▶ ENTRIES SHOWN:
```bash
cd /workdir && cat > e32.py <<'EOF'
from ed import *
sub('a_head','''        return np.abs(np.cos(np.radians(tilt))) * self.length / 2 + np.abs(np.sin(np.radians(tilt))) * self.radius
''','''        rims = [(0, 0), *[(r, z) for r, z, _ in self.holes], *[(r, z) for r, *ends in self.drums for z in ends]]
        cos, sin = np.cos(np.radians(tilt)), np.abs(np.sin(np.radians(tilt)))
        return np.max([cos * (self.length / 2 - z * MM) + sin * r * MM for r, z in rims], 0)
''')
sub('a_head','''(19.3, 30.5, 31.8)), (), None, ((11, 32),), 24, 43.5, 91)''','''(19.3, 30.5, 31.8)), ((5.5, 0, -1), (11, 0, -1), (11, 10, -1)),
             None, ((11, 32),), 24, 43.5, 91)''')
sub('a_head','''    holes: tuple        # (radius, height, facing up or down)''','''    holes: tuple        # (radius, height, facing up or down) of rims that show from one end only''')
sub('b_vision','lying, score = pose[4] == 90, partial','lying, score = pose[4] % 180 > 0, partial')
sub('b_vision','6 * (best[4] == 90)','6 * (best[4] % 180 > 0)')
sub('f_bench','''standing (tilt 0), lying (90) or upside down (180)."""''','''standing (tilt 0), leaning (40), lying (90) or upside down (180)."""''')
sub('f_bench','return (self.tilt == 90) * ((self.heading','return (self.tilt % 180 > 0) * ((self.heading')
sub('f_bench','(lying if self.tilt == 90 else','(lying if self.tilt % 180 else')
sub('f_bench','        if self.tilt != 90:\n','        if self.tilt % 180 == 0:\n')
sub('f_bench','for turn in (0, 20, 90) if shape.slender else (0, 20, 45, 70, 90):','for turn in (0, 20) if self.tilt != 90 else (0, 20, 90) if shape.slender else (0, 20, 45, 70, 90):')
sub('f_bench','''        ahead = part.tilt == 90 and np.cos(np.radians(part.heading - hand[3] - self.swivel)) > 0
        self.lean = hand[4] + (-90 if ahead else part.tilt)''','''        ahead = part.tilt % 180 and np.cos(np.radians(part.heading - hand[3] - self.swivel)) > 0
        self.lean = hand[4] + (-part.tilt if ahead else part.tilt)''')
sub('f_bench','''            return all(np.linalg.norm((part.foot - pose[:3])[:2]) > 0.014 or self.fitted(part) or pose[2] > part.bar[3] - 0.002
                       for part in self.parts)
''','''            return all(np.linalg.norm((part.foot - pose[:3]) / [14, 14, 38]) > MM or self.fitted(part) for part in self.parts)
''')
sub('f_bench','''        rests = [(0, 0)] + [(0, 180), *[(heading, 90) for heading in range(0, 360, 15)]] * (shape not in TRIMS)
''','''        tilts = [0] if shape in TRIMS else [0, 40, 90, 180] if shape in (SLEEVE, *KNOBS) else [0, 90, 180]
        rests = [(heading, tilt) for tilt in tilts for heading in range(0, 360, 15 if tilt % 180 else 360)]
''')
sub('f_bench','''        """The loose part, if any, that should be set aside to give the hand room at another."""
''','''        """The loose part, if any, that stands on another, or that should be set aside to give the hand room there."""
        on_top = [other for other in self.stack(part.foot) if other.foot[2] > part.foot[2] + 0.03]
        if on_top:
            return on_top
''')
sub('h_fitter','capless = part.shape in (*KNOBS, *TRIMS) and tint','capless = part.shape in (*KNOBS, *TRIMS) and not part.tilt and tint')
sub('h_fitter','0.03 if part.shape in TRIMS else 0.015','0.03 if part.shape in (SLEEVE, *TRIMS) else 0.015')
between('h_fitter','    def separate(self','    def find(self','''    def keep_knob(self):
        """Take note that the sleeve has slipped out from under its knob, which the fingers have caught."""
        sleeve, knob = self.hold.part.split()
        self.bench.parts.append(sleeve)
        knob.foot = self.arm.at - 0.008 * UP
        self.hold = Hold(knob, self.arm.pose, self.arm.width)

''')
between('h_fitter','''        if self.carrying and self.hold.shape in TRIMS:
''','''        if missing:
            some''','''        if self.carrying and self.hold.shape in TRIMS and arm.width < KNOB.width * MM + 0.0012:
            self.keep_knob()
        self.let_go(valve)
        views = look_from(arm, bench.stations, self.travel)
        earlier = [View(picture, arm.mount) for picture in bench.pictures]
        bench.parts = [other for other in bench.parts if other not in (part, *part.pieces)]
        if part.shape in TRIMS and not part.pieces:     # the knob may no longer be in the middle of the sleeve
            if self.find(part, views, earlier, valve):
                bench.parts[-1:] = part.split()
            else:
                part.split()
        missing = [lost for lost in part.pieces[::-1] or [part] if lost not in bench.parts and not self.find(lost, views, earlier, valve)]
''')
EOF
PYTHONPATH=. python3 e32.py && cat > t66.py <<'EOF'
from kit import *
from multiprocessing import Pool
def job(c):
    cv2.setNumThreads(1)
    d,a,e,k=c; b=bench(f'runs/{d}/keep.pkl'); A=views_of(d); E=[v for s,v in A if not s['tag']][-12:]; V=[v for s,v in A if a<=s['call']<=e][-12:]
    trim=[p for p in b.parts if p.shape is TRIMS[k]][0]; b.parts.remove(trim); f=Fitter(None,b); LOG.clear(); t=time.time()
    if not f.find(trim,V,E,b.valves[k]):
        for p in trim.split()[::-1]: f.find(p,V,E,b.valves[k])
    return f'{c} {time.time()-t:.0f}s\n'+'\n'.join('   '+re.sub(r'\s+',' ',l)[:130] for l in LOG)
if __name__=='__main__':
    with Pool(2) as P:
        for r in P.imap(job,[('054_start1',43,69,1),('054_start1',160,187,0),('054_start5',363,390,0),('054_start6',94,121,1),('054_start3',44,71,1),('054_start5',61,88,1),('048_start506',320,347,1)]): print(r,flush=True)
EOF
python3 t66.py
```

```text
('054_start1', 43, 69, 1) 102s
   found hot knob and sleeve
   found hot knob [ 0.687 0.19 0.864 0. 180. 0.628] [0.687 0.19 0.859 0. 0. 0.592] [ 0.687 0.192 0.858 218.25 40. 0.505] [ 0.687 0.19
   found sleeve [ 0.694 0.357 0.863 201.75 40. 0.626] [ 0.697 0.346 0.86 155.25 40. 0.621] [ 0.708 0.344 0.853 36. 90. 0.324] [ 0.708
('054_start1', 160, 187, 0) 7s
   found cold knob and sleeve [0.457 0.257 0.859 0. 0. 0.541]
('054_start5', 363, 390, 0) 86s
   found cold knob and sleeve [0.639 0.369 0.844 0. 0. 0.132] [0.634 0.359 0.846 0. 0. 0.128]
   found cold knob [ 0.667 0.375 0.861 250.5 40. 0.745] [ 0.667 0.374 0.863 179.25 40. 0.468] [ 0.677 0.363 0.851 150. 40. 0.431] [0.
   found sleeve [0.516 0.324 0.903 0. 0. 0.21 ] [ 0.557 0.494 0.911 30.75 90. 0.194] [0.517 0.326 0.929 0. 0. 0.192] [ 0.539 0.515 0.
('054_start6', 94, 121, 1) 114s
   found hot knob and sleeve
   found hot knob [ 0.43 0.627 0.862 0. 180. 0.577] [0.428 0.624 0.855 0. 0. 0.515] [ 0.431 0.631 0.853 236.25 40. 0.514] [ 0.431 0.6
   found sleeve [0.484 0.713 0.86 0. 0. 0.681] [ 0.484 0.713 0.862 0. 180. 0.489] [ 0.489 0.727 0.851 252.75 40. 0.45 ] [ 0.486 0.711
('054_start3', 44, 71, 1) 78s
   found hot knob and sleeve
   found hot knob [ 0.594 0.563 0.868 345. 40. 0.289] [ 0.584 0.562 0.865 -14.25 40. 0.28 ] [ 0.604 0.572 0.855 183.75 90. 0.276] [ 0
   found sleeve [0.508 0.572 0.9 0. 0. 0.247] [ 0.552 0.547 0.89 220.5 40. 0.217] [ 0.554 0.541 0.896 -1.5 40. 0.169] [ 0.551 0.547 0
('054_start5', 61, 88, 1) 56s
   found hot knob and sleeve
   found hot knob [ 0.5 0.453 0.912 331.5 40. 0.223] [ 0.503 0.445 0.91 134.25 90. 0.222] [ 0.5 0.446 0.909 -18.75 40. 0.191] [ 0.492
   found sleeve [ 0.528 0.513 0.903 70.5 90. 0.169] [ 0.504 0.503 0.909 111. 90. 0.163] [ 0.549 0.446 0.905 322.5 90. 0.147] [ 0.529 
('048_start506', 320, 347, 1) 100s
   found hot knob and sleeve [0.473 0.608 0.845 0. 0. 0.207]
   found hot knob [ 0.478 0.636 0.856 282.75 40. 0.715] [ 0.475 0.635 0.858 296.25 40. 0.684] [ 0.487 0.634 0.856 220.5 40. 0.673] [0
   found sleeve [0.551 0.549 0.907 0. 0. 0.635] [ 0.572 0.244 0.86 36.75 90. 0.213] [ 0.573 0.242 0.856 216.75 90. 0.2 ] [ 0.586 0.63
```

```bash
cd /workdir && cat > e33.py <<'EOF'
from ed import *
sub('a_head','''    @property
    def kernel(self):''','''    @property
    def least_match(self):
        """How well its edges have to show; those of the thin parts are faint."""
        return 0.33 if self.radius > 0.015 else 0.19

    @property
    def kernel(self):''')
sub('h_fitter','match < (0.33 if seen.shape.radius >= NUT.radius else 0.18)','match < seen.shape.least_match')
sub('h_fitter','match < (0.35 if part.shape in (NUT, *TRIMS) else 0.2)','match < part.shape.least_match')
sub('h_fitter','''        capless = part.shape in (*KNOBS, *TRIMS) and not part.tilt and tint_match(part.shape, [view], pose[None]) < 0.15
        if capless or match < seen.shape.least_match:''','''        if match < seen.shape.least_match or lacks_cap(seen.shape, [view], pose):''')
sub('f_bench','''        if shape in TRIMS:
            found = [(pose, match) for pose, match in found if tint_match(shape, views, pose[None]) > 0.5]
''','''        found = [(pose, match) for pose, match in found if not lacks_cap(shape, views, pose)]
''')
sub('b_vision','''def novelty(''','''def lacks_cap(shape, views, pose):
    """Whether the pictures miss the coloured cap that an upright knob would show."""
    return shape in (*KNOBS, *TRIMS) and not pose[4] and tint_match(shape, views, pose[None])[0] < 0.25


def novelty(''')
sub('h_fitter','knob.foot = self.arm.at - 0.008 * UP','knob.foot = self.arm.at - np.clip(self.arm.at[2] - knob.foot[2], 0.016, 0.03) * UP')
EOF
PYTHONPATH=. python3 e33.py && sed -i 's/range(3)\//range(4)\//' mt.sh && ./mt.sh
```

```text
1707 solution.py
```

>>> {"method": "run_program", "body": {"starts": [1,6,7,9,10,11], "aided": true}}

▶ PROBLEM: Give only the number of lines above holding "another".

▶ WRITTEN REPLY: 2